Features

“To Die For” Movie Review by Mike Dub

To Die For Nicole Kidman Joaquin Phoenix

To Die For (1995; Gus Van Sant)

GRADE: A-

By Mike Dub 

Director Gus Van Sant has always been sympathetic to the anguish of teenagers.  With varying quality (anything from My Own Private Idaho to Finding Forrester) his films express the troubles of American youth with great sensitivity.  Therefore, it’s no surprise that in To Die For, based on the true story of an aspiring journalist who coerced a teenage lover into killing her husband, Van Sant’s compassion lies with the boy, and his inability to navigate the waters of his first love.

The fictionalized version of the boy is Jimmy Emmett, played by Joaquin Phoenix in his breakout role (can it be almost twenty years already?), a not-so-lovable loser who falls victim to the manipulations of sexy femme fatale Suzanne Maretto (Nicole Kidman).  Jimmy is even less able to deal with his first love than most kids.  Raised in squalor, he is the product of neglectful parents who would rather spend their time watching evangelists on cable television than engage with their son.  Even more problematic, his intellect seems to hover right around the line of mental disability, Van Sant’s exaggeration of the impaired teenage brain, but only a slight one.

When he meets Suzanne for the first time, it is first love at first sight.  She is married, but her true passion is television journalism.  Trying to use her position as a barely watched local weatherperson as a launching pad to success, she has convinced her station manager to let her film a documentary on the lives of teenagers, which brings her together with Jimmy.  When her husband (Matt Dillon) has ideas of settling down and having kids, she decides that killing him is her only way out, and she seduces Jimmy into helping her.

In films about love, especially teen love, characters are often placed in a hierarchy according to the purity of their feelings.  At the bottom of the chain are those incapable of greater feelings than animalistic lust.  At the top are characters whose attraction is loftier, more poetic.  While his friend Russ (Casey Affleck) only thinks of Suzanne in terms of sex, Jimmy sees in her something more exotic than her sex appeal: “She’s clean.”

The film works as a whole largely because of Nicole Kidman’s excellent performance as a vapid, delusional egotist whose only ambition in life is to succeed on television.  However, the power of Suzanne’s relationship with Jimmy rests largely on the shoulders of young Phoenix, who gives a brilliant, discomforting performance as an unintelligent teenager who is laughably strange, yet sadly sympathetic.  Under the spell of an older, more experienced woman, Jimmy never had a chance.

Many films treat first love as a wistful, sentimental rite of passage that pushes one toward emotional maturity.  Fittingly, To Die For satirizes those tender, nostalgic First Love films.  For Jimmy, love becomes an all-consuming obsession.

However, Jimmy’s love is no less profound for the outcome.  Even long after they have separated, Jimmy still loves Suzanne.  He tells us with great warmth, even reverence, that he dreams about her every night.

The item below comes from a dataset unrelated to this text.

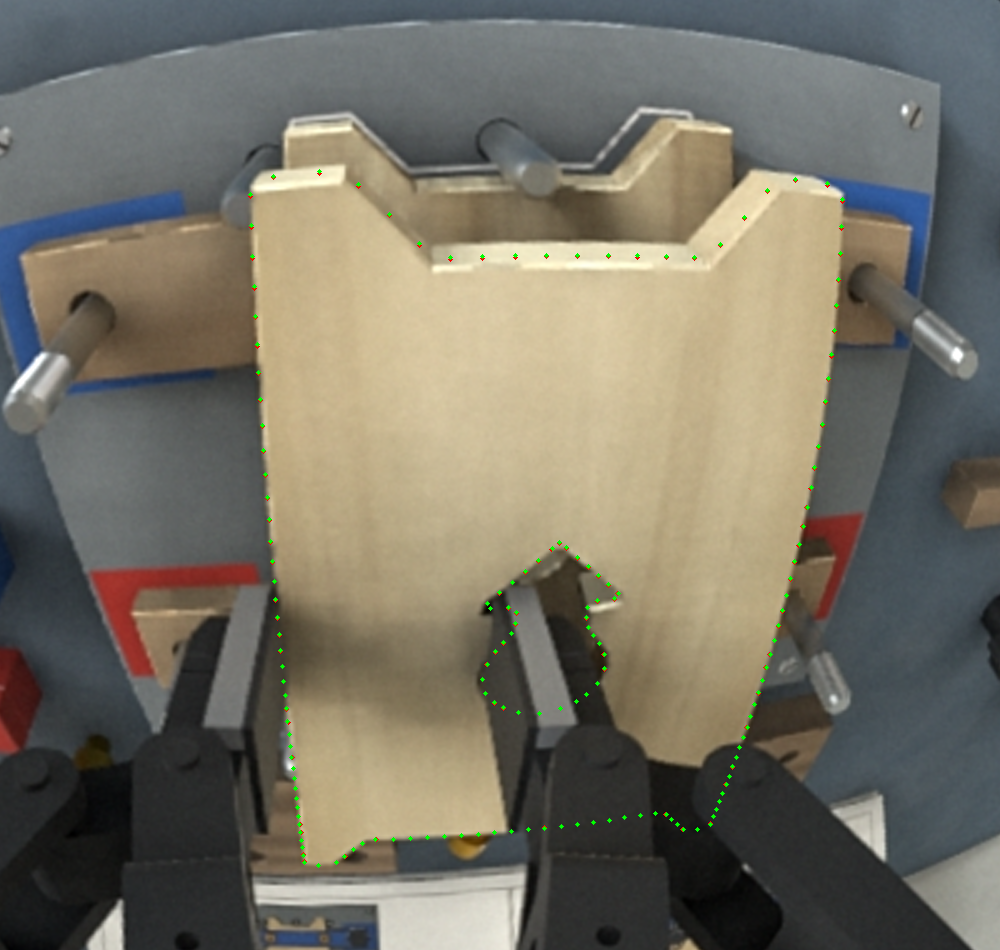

The film’s expression of teenage love as a twisted cacophony of raging hormones and emotions is summarized by Jimmy in his opening lines.  Directly addressing the camera in the present day, long after the events of the film have concluded, Jimmy conveys his love for Suzanne in a hauntingly strange elegy.  “I never really gave a rat’s ass about the weather, [but] now… if it rains, or there’s lightning or thunder, or if it snows, I have to jack off.”

In To Die For, first love is not a quaint rite of passage.  It is a dark concoction of confusion, obsession, powerlessness, and sexual manipulation.  However, like so many characters from more nostalgic looks at first love, despite the pain he endures, Jimmy wouldn’t have traded his love for the world.  Of course, that may just be because he’s not smart enough to make the deal.